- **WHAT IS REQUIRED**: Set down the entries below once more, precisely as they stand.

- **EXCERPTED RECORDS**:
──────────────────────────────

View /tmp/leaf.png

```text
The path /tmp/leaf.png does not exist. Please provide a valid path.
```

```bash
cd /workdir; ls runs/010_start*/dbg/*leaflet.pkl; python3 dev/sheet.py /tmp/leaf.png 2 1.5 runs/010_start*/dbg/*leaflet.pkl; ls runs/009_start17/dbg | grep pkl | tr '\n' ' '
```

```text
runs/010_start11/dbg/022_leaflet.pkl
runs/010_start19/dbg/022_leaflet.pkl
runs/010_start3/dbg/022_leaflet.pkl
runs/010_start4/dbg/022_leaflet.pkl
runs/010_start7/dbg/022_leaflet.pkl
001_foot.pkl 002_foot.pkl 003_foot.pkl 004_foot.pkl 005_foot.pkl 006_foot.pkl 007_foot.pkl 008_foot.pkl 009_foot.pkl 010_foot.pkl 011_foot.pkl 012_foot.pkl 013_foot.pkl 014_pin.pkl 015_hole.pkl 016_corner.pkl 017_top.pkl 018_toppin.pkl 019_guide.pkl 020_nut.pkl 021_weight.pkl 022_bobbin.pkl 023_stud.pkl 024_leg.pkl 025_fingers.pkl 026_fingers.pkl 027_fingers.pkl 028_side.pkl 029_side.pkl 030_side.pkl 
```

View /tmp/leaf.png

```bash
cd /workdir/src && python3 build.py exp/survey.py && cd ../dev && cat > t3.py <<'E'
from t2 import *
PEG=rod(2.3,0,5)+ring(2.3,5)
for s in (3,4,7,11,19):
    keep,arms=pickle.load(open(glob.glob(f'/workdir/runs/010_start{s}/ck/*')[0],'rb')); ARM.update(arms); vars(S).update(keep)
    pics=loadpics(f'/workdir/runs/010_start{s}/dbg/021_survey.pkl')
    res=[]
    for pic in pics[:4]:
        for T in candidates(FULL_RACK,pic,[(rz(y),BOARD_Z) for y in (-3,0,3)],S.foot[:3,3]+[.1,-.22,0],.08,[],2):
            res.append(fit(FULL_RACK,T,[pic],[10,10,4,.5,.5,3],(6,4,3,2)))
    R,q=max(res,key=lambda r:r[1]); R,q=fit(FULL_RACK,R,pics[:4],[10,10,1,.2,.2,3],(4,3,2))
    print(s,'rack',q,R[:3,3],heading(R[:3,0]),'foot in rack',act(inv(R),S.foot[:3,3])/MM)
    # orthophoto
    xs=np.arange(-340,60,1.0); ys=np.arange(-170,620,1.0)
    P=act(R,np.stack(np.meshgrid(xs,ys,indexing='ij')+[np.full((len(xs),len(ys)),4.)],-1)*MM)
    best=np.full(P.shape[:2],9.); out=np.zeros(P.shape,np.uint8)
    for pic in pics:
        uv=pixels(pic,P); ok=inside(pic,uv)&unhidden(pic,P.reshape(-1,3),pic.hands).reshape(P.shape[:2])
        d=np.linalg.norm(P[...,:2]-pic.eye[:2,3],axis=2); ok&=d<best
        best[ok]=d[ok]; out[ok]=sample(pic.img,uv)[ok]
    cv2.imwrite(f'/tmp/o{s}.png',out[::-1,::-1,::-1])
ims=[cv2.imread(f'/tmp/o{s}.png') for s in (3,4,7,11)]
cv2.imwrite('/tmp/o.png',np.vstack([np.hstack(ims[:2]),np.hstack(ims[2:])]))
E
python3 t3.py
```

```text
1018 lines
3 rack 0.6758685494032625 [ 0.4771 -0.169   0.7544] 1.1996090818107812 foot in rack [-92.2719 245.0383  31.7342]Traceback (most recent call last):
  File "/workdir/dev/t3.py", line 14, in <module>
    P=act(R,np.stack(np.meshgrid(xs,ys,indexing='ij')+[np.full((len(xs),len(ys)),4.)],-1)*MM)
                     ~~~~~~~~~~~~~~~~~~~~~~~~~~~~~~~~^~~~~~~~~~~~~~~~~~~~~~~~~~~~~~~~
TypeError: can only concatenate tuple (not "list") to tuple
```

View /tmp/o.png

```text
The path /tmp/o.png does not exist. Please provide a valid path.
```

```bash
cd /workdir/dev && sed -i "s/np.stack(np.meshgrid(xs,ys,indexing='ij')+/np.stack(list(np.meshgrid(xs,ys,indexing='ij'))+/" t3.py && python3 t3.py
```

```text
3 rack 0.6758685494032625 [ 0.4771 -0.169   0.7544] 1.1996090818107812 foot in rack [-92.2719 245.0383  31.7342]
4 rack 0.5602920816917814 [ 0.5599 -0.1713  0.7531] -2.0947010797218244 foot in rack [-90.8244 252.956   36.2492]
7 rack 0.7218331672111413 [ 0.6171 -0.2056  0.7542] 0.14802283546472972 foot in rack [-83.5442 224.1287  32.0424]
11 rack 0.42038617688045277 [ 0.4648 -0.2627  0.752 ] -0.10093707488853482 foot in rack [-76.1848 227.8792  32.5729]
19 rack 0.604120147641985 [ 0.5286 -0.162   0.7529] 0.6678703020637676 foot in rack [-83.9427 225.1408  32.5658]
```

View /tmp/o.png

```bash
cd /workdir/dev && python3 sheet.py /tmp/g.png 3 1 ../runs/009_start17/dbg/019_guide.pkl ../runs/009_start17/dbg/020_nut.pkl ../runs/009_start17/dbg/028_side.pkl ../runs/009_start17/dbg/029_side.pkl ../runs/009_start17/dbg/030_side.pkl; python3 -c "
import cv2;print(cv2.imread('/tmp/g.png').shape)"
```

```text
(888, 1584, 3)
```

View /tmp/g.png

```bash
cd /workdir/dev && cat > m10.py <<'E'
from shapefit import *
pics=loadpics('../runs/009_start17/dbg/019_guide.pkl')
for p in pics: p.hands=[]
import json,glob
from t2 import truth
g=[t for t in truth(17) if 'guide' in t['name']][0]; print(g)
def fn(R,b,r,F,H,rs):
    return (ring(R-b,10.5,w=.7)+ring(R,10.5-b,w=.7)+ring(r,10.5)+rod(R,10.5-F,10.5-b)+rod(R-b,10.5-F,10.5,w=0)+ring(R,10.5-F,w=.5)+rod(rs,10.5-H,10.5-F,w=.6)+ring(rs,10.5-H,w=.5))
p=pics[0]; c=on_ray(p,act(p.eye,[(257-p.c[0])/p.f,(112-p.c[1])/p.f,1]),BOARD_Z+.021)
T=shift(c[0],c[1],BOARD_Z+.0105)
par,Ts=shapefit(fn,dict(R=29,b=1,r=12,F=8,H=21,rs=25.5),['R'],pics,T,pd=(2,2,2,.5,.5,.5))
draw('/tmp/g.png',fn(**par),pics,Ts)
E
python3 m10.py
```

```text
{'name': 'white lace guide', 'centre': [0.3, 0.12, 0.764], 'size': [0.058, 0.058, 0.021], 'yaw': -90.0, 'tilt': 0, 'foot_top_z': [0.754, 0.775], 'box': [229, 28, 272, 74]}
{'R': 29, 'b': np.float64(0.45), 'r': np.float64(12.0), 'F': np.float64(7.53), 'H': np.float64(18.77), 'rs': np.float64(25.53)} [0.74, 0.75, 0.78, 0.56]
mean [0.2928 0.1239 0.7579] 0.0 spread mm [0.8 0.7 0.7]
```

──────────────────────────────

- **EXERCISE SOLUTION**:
View /tmp/leaf.png

```text
The path /tmp/leaf.png does not exist. Please provide a valid path.
```

```bash
cd /workdir; ls runs/010_start*/dbg/*leaflet.pkl; python3 dev/sheet.py /tmp/leaf.png 2 1.5 runs/010_start*/dbg/*leaflet.pkl; ls runs/009_start17/dbg | grep pkl | tr '\n' ' '
```

```text
runs/010_start11/dbg/022_leaflet.pkl
runs/010_start19/dbg/022_leaflet.pkl
runs/010_start3/dbg/022_leaflet.pkl
runs/010_start4/dbg/022_leaflet.pkl
runs/010_start7/dbg/022_leaflet.pkl
001_foot.pkl 002_foot.pkl 003_foot.pkl 004_foot.pkl 005_foot.pkl 006_foot.pkl 007_foot.pkl 008_foot.pkl 009_foot.pkl 010_foot.pkl 011_foot.pkl 012_foot.pkl 013_foot.pkl 014_pin.pkl 015_hole.pkl 016_corner.pkl 017_top.pkl 018_toppin.pkl 019_guide.pkl 020_nut.pkl 021_weight.pkl 022_bobbin.pkl 023_stud.pkl 024_leg.pkl 025_fingers.pkl 026_fingers.pkl 027_fingers.pkl 028_side.pkl 029_side.pkl 030_side.pkl 
```

View /tmp/leaf.png

```bash
cd /workdir/src && python3 build.py exp/survey.py && cd ../dev && cat > t3.py <<'E'
from t2 import *
PEG=rod(2.3,0,5)+ring(2.3,5)
for s in (3,4,7,11,19):
    keep,arms=pickle.load(open(glob.glob(f'/workdir/runs/010_start{s}/ck/*')[0],'rb')); ARM.update(arms); vars(S).update(keep)
    pics=loadpics(f'/workdir/runs/010_start{s}/dbg/021_survey.pkl')
    res=[]
    for pic in pics[:4]:
        for T in candidates(FULL_RACK,pic,[(rz(y),BOARD_Z) for y in (-3,0,3)],S.foot[:3,3]+[.1,-.22,0],.08,[],2):
            res.append(fit(FULL_RACK,T,[pic],[10,10,4,.5,.5,3],(6,4,3,2)))
    R,q=max(res,key=lambda r:r[1]); R,q=fit(FULL_RACK,R,pics[:4],[10,10,1,.2,.2,3],(4,3,2))
    print(s,'rack',q,R[:3,3],heading(R[:3,0]),'foot in rack',act(inv(R),S.foot[:3,3])/MM)
    # orthophoto
    xs=np.arange(-340,60,1.0); ys=np.arange(-170,620,1.0)
    P=act(R,np.stack(np.meshgrid(xs,ys,indexing='ij')+[np.full((len(xs),len(ys)),4.)],-1)*MM)
    best=np.full(P.shape[:2],9.); out=np.zeros(P.shape,np.uint8)
    for pic in pics:
        uv=pixels(pic,P); ok=inside(pic,uv)&unhidden(pic,P.reshape(-1,3),pic.hands).reshape(P.shape[:2])
        d=np.linalg.norm(P[...,:2]-pic.eye[:2,3],axis=2); ok&=d<best
        best[ok]=d[ok]; out[ok]=sample(pic.img,uv)[ok]
    cv2.imwrite(f'/tmp/o{s}.png',out[::-1,::-1,::-1])
ims=[cv2.imread(f'/tmp/o{s}.png') for s in (3,4,7,11)]
cv2.imwrite('/tmp/o.png',np.vstack([np.hstack(ims[:2]),np.hstack(ims[2:])]))
E
python3 t3.py
```

```text
1018 lines
3 rack 0.6758685494032625 [ 0.4771 -0.169   0.7544] 1.1996090818107812 foot in rack [-92.2719 245.0383  31.7342]Traceback (most recent call last):
  File "/workdir/dev/t3.py", line 14, in <module>
    P=act(R,np.stack(np.meshgrid(xs,ys,indexing='ij')+[np.full((len(xs),len(ys)),4.)],-1)*MM)
                     ~~~~~~~~~~~~~~~~~~~~~~~~~~~~~~~~^~~~~~~~~~~~~~~~~~~~~~~~~~~~~~~~
TypeError: can only concatenate tuple (not "list") to tuple
```

View /tmp/o.png

```text
The path /tmp/o.png does not exist. Please provide a valid path.
```

```bash
cd /workdir/dev && sed -i "s/np.stack(np.meshgrid(xs,ys,indexing='ij')+/np.stack(list(np.meshgrid(xs,ys,indexing='ij'))+/" t3.py && python3 t3.py
```

```text
3 rack 0.6758685494032625 [ 0.4771 -0.169   0.7544] 1.1996090818107812 foot in rack [-92.2719 245.0383  31.7342]
4 rack 0.5602920816917814 [ 0.5599 -0.1713  0.7531] -2.0947010797218244 foot in rack [-90.8244 252.956   36.2492]
7 rack 0.7218331672111413 [ 0.6171 -0.2056  0.7542] 0.14802283546472972 foot in rack [-83.5442 224.1287  32.0424]
11 rack 0.42038617688045277 [ 0.4648 -0.2627  0.752 ] -0.10093707488853482 foot in rack [-76.1848 227.8792  32.5729]
19 rack 0.604120147641985 [ 0.5286 -0.162   0.7529] 0.6678703020637676 foot in rack [-83.9427 225.1408  32.5658]
```

View /tmp/o.png

```bash
cd /workdir/dev && python3 sheet.py /tmp/g.png 3 1 ../runs/009_start17/dbg/019_guide.pkl ../runs/009_start17/dbg/020_nut.pkl ../runs/009_start17/dbg/028_side.pkl ../runs/009_start17/dbg/029_side.pkl ../runs/009_start17/dbg/030_side.pkl; python3 -c "
import cv2;print(cv2.imread('/tmp/g.png').shape)"
```

```text
(888, 1584, 3)
```

View /tmp/g.png

```bash
cd /workdir/dev && cat > m10.py <<'E'
from shapefit import *
pics=loadpics('../runs/009_start17/dbg/019_guide.pkl')
for p in pics: p.hands=[]
import json,glob
from t2 import truth
g=[t for t in truth(17) if 'guide' in t['name']][0]; print(g)
def fn(R,b,r,F,H,rs):
    return (ring(R-b,10.5,w=.7)+ring(R,10.5-b,w=.7)+ring(r,10.5)+rod(R,10.5-F,10.5-b)+rod(R-b,10.5-F,10.5,w=0)+ring(R,10.5-F,w=.5)+rod(rs,10.5-H,10.5-F,w=.6)+ring(rs,10.5-H,w=.5))
p=pics[0]; c=on_ray(p,act(p.eye,[(257-p.c[0])/p.f,(112-p.c[1])/p.f,1]),BOARD_Z+.021)
T=shift(c[0],c[1],BOARD_Z+.0105)
par,Ts=shapefit(fn,dict(R=29,b=1,r=12,F=8,H=21,rs=25.5),['R'],pics,T,pd=(2,2,2,.5,.5,.5))
draw('/tmp/g.png',fn(**par),pics,Ts)
E
python3 m10.py
```

```text
{'name': 'white lace guide', 'centre': [0.3, 0.12, 0.764], 'size': [0.058, 0.058, 0.021], 'yaw': -90.0, 'tilt': 0, 'foot_top_z': [0.754, 0.775], 'box': [229, 28, 272, 74]}
{'R': 29, 'b': np.float64(0.45), 'r': np.float64(12.0), 'F': np.float64(7.53), 'H': np.float64(18.77), 'rs': np.float64(25.53)} [0.74, 0.75, 0.78, 0.56]
mean [0.2928 0.1239 0.7579] 0.0 spread mm [0.8 0.7 0.7]
```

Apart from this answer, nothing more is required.